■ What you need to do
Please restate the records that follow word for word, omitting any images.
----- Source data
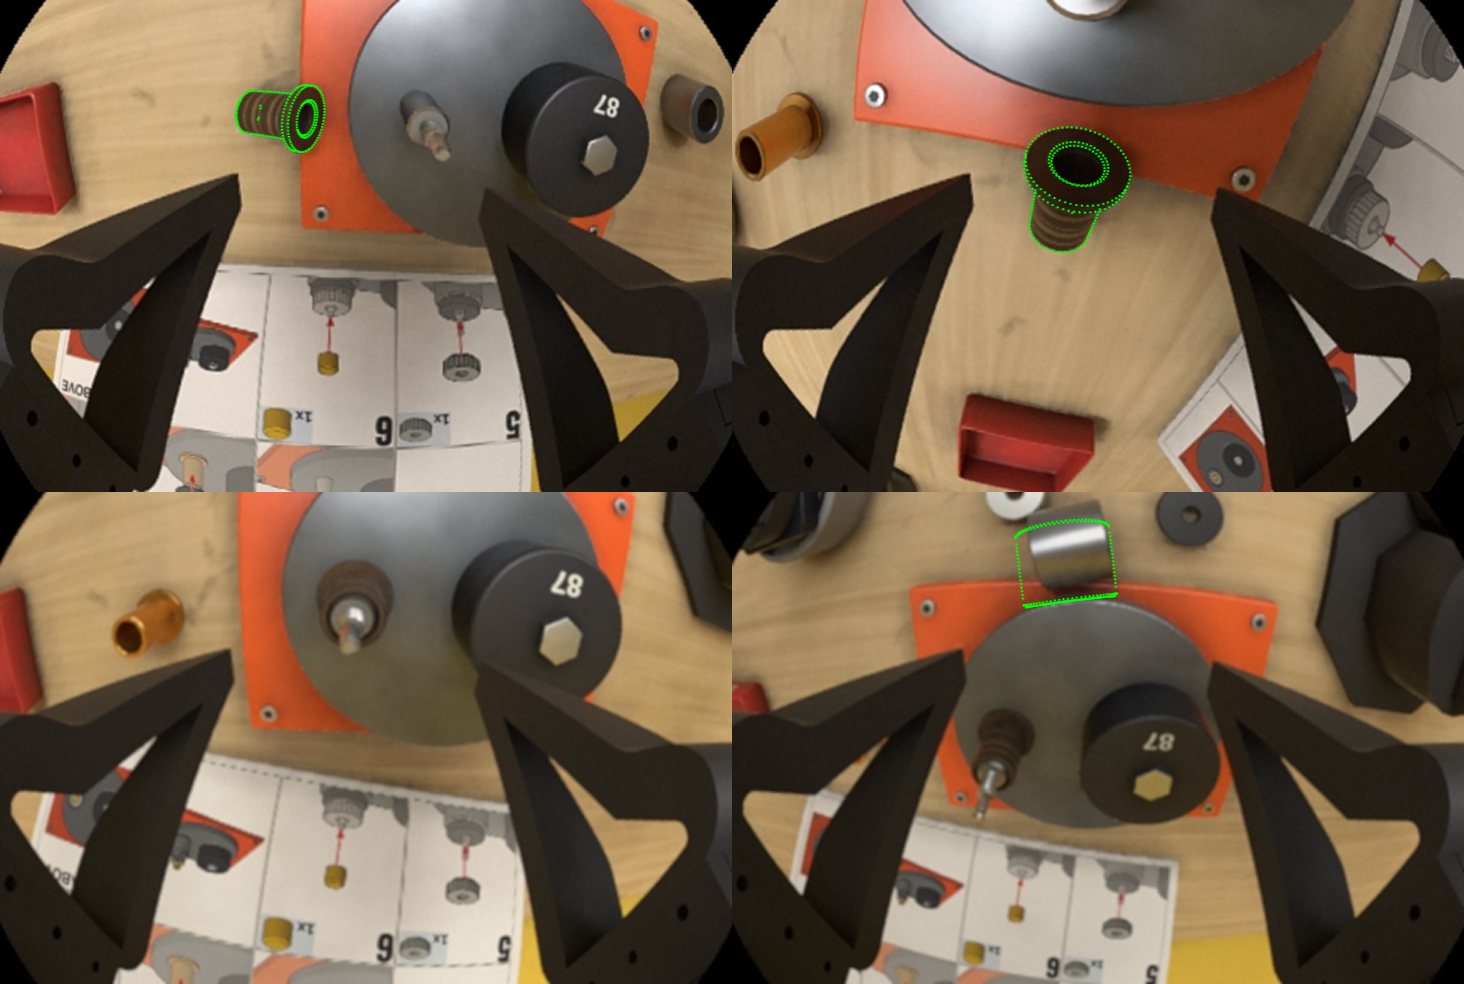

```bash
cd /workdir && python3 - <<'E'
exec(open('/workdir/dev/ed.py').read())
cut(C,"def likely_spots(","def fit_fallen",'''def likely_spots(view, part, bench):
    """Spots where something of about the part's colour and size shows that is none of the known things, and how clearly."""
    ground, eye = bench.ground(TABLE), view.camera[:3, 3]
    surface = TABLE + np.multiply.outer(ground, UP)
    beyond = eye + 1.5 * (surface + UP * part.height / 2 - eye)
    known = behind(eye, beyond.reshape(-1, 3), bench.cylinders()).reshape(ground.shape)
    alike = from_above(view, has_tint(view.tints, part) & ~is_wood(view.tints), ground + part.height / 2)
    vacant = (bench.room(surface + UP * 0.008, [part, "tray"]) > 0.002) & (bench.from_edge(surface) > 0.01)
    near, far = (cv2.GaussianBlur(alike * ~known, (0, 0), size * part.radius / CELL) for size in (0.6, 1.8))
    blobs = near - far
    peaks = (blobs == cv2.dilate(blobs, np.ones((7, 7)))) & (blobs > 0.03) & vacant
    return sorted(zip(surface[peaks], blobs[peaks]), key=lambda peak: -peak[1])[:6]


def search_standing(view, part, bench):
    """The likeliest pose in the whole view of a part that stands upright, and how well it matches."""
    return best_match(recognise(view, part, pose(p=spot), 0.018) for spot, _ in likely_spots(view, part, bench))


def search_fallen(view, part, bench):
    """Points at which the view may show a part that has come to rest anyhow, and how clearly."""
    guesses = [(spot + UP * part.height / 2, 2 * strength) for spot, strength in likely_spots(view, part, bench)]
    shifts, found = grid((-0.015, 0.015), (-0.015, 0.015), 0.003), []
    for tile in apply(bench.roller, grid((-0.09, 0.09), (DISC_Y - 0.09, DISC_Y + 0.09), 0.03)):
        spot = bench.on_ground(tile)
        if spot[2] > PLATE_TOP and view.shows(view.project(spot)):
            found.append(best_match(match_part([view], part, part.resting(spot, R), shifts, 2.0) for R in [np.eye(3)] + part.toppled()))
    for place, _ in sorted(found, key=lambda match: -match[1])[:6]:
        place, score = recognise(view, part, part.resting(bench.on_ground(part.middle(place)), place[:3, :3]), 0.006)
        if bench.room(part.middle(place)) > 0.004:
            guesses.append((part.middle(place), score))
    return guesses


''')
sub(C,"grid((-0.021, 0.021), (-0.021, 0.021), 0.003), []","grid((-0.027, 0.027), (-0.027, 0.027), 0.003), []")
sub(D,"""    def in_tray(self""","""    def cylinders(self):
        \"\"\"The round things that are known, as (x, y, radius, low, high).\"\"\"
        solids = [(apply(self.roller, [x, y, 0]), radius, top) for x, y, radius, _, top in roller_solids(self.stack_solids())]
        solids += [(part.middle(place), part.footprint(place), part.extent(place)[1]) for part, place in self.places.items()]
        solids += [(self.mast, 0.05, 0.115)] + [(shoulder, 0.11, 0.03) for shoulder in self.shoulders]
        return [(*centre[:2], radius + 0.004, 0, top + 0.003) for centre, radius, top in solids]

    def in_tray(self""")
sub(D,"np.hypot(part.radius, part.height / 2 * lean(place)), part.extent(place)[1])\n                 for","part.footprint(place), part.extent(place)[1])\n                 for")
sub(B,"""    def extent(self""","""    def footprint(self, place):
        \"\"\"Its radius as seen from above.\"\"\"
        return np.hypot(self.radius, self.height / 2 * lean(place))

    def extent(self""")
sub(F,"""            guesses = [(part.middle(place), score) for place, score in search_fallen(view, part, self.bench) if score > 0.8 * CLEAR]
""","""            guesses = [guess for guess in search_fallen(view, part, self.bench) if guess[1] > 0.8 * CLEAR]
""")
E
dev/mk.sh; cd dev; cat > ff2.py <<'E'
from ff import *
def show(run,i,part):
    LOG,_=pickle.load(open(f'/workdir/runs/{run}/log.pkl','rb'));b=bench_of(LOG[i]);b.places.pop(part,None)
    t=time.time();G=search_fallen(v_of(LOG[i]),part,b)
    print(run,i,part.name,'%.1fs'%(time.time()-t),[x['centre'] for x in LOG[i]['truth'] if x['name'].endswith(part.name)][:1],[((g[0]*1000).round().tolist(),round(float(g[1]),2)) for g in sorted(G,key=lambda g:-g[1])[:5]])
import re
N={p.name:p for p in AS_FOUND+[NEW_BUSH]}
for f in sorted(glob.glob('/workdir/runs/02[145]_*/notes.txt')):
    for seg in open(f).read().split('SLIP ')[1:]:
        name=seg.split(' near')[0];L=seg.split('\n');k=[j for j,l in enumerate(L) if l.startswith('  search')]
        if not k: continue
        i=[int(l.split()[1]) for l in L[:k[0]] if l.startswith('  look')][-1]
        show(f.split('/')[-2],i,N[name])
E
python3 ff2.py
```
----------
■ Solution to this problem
```bash
cd /workdir && python3 - <<'E'
exec(open('/workdir/dev/ed.py').read())
cut(C,"def likely_spots(","def fit_fallen",'''def likely_spots(view, part, bench):
    """Spots where something of about the part's colour and size shows that is none of the known things, and how clearly."""
    ground, eye = bench.ground(TABLE), view.camera[:3, 3]
    surface = TABLE + np.multiply.outer(ground, UP)
    beyond = eye + 1.5 * (surface + UP * part.height / 2 - eye)
    known = behind(eye, beyond.reshape(-1, 3), bench.cylinders()).reshape(ground.shape)
    alike = from_above(view, has_tint(view.tints, part) & ~is_wood(view.tints), ground + part.height / 2)
    vacant = (bench.room(surface + UP * 0.008, [part, "tray"]) > 0.002) & (bench.from_edge(surface) > 0.01)
    near, far = (cv2.GaussianBlur(alike * ~known, (0, 0), size * part.radius / CELL) for size in (0.6, 1.8))
    blobs = near - far
    peaks = (blobs == cv2.dilate(blobs, np.ones((7, 7)))) & (blobs > 0.03) & vacant
    return sorted(zip(surface[peaks], blobs[peaks]), key=lambda peak: -peak[1])[:6]


def search_standing(view, part, bench):
    """The likeliest pose in the whole view of a part that stands upright, and how well it matches."""
    return best_match(recognise(view, part, pose(p=spot), 0.018) for spot, _ in likely_spots(view, part, bench))


def search_fallen(view, part, bench):
    """Points at which the view may show a part that has come to rest anyhow, and how clearly."""
    guesses = [(spot + UP * part.height / 2, 2 * strength) for spot, strength in likely_spots(view, part, bench)]
    shifts, found = grid((-0.015, 0.015), (-0.015, 0.015), 0.003), []
    for tile in apply(bench.roller, grid((-0.09, 0.09), (DISC_Y - 0.09, DISC_Y + 0.09), 0.03)):
        spot = bench.on_ground(tile)
        if spot[2] > PLATE_TOP and view.shows(view.project(spot)):
            found.append(best_match(match_part([view], part, part.resting(spot, R), shifts, 2.0) for R in [np.eye(3)] + part.toppled()))
    for place, _ in sorted(found, key=lambda match: -match[1])[:6]:
        place, score = recognise(view, part, part.resting(bench.on_ground(part.middle(place)), place[:3, :3]), 0.006)
        if bench.room(part.middle(place)) > 0.004:
            guesses.append((part.middle(place), score))
    return guesses


''')
sub(C,"grid((-0.021, 0.021), (-0.021, 0.021), 0.003), []","grid((-0.027, 0.027), (-0.027, 0.027), 0.003), []")
sub(D,"""    def in_tray(self""","""    def cylinders(self):
        \"\"\"The round things that are known, as (x, y, radius, low, high).\"\"\"
        solids = [(apply(self.roller, [x, y, 0]), radius, top) for x, y, radius, _, top in roller_solids(self.stack_solids())]
        solids += [(part.middle(place), part.footprint(place), part.extent(place)[1]) for part, place in self.places.items()]
        solids += [(self.mast, 0.05, 0.115)] + [(shoulder, 0.11, 0.03) for shoulder in self.shoulders]
        return [(*centre[:2], radius + 0.004, 0, top + 0.003) for centre, radius, top in solids]

    def in_tray(self""")
sub(D,"np.hypot(part.radius, part.height / 2 * lean(place)), part.extent(place)[1])\n                 for","part.footprint(place), part.extent(place)[1])\n                 for")
sub(B,"""    def extent(self""","""    def footprint(self, place):
        \"\"\"Its radius as seen from above.\"\"\"
        return np.hypot(self.radius, self.height / 2 * lean(place))

    def extent(self""")
sub(F,"""            guesses = [(part.middle(place), score) for place, score in search_fallen(view, part, self.bench) if score > 0.8 * CLEAR]
""","""            guesses = [guess for guess in search_fallen(view, part, self.bench) if guess[1] > 0.8 * CLEAR]
""")
E
dev/mk.sh; cd dev; cat > ff2.py <<'E'
from ff import *
def show(run,i,part):
    LOG,_=pickle.load(open(f'/workdir/runs/{run}/log.pkl','rb'));b=bench_of(LOG[i]);b.places.pop(part,None)
    t=time.time();G=search_fallen(v_of(LOG[i]),part,b)
    print(run,i,part.name,'%.1fs'%(time.time()-t),[x['centre'] for x in LOG[i]['truth'] if x['name'].endswith(part.name)][:1],[((g[0]*1000).round().tolist(),round(float(g[1]),2)) for g in sorted(G,key=lambda g:-g[1])[:5]])
import re
N={p.name:p for p in AS_FOUND+[NEW_BUSH]}
for f in sorted(glob.glob('/workdir/runs/02[145]_*/notes.txt')):
    for seg in open(f).read().split('SLIP ')[1:]:
        name=seg.split(' near')[0];L=seg.split('\n');k=[j for j,l in enumerate(L) if l.startswith('  search')]
        if not k: continue
        i=[int(l.split()[1]) for l in L[:k[0]] if l.startswith('  look')][-1]
        show(f.split('/')[-2],i,N[name])
E
python3 ff2.py
```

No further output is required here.